In wake of its first full-length studio album, New Killer America, Skrape subscribes to the current trend prevailing within the music industry: tailoring an album with a message consistent with the tastes and interests of a niche audience in the music community.
With 12 nonstop, speaker-shredding tracks, America boasts violent, tumultuous lyrics, adrenaline-inducing guitar riffs and hard-hitting drums. Although "skrape" is not an official word according to Webster's Dictionary, the cover art featuring a microscopically enlarged fingernail symbolizes a burning desire for a nicotine fix.
"What You Say" offers little in the way of pleasant-sounding music. It delivers nothing short of insolent noise.
Notwithstanding, "Waste" offsets the repugnant noise characterizing the first track as frontman Billy Keaton, playing on the restrained, unapologetic voice of Chino Moreno of the Deftones, spits out lyrics steeped in sheer violence. "Goodbye" captures Keaton emulating the voice of another band frontman, this time Filter's Richard Patrick in the sterling song "Take My Picture."

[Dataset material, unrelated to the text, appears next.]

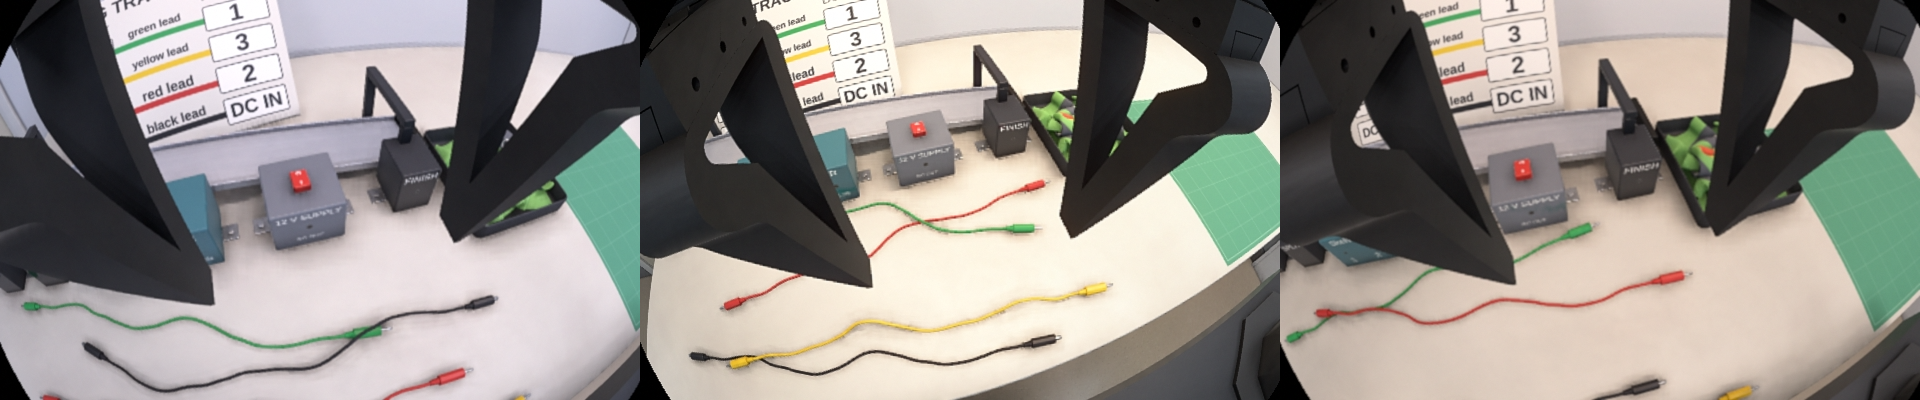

Unleashing a vicious attack of rigid guitar riffs, spooky keyboard playing and melodic, fast-paced drums,
"Isolated" envelops Keaton empathizing with his niche audience as he laments I feel your pain/I want to crawl through.
Undertaking from its inception to inundate the audio faculties with amplified music electronica, "Rise" bears some semblance to what music would sound like if the Nazis had won World War II. The song draws attention to how society is quick to pass judgments based on differences.
While remaining entrenched in the omnipresent orgasmic rock musical pattern in which the song erupts into a rising wave of sonic amplified noise, "Broken Knees" is unnecessarily fast-paced and overly glutted with too many sounds.
What at first seemed like an exceptional album turned out to be stale. The first four tracks serve as bait, holding the listener's attention for the other eight. But the rest of the album amounts to fillers. Underpinning and directing this genre of music is an affluent niche audience on whom heavy rock titans depend.